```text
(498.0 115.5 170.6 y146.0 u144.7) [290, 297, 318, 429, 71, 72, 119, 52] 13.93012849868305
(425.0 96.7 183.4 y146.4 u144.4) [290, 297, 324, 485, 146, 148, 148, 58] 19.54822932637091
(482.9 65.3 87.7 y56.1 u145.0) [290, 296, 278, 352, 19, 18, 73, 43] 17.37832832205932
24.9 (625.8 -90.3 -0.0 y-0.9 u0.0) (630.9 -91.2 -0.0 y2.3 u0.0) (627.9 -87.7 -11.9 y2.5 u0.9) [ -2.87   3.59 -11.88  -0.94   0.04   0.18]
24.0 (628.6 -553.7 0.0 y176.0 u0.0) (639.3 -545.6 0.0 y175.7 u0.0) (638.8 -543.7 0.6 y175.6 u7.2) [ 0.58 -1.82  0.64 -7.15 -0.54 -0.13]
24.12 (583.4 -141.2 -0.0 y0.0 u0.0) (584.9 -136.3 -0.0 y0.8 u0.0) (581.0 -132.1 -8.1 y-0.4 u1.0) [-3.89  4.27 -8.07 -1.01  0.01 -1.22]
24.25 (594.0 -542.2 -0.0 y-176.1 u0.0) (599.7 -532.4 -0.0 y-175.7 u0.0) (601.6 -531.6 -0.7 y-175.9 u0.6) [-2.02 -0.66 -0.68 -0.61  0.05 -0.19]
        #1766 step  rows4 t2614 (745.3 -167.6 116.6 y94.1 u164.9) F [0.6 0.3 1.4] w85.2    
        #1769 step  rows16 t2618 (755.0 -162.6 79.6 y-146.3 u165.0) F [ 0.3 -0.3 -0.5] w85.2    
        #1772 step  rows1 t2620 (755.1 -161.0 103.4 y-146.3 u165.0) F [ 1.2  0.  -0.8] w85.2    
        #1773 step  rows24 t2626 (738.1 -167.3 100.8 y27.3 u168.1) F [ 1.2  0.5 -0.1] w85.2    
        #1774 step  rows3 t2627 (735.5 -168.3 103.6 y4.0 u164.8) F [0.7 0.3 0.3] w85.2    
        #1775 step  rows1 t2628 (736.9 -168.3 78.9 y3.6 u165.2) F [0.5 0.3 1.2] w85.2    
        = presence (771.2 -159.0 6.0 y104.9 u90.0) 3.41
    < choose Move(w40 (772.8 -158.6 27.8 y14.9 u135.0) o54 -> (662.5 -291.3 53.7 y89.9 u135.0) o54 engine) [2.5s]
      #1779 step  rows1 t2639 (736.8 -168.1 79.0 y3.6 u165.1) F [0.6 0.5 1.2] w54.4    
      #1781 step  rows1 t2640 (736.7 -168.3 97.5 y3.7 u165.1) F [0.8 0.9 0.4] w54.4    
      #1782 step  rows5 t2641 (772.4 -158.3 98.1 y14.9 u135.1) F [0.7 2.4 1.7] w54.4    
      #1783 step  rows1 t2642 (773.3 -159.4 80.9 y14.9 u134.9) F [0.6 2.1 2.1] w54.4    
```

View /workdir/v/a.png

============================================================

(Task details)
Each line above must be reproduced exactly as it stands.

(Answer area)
```text
(498.0 115.5 170.6 y146.0 u144.7) [290, 297, 318, 429, 71, 72, 119, 52] 13.93012849868305
(425.0 96.7 183.4 y146.4 u144.4) [290, 297, 324, 485, 146, 148, 148, 58] 19.54822932637091
(482.9 65.3 87.7 y56.1 u145.0) [290, 296, 278, 352, 19, 18, 73, 43] 17.37832832205932
24.9 (625.8 -90.3 -0.0 y-0.9 u0.0) (630.9 -91.2 -0.0 y2.3 u0.0) (627.9 -87.7 -11.9 y2.5 u0.9) [ -2.87   3.59 -11.88  -0.94   0.04   0.18]
24.0 (628.6 -553.7 0.0 y176.0 u0.0) (639.3 -545.6 0.0 y175.7 u0.0) (638.8 -543.7 0.6 y175.6 u7.2) [ 0.58 -1.82  0.64 -7.15 -0.54 -0.13]
24.12 (583.4 -141.2 -0.0 y0.0 u0.0) (584.9 -136.3 -0.0 y0.8 u0.0) (581.0 -132.1 -8.1 y-0.4 u1.0) [-3.89  4.27 -8.07 -1.01  0.01 -1.22]
24.25 (594.0 -542.2 -0.0 y-176.1 u0.0) (599.7 -532.4 -0.0 y-175.7 u0.0) (601.6 -531.6 -0.7 y-175.9 u0.6) [-2.02 -0.66 -0.68 -0.61  0.05 -0.19]
        #1766 step  rows4 t2614 (745.3 -167.6 116.6 y94.1 u164.9) F [0.6 0.3 1.4] w85.2    
        #1769 step  rows16 t2618 (755.0 -162.6 79.6 y-146.3 u165.0) F [ 0.3 -0.3 -0.5] w85.2    
        #1772 step  rows1 t2620 (755.1 -161.0 103.4 y-146.3 u165.0) F [ 1.2  0.  -0.8] w85.2    
        #1773 step  rows24 t2626 (738.1 -167.3 100.8 y27.3 u168.1) F [ 1.2  0.5 -0.1] w85.2    
        #1774 step  rows3 t2627 (735.5 -168.3 103.6 y4.0 u164.8) F [0.7 0.3 0.3] w85.2    
        #1775 step  rows1 t2628 (736.9 -168.3 78.9 y3.6 u165.2) F [0.5 0.3 1.2] w85.2    
        = presence (771.2 -159.0 6.0 y104.9 u90.0) 3.41
    < choose Move(w40 (772.8 -158.6 27.8 y14.9 u135.0) o54 -> (662.5 -291.3 53.7 y89.9 u135.0) o54 engine) [2.5s]
      #1779 step  rows1 t2639 (736.8 -168.1 79.0 y3.6 u165.1) F [0.6 0.5 1.2] w54.4    
      #1781 step  rows1 t2640 (736.7 -168.3 97.5 y3.7 u165.1) F [0.8 0.9 0.4] w54.4    
      #1782 step  rows5 t2641 (772.4 -158.3 98.1 y14.9 u135.1) F [0.7 2.4 1.7] w54.4    
      #1783 step  rows1 t2642 (773.3 -159.4 80.9 y14.9 u134.9) F [0.6 2.1 2.1] w54.4    
```

View /workdir/v/a.png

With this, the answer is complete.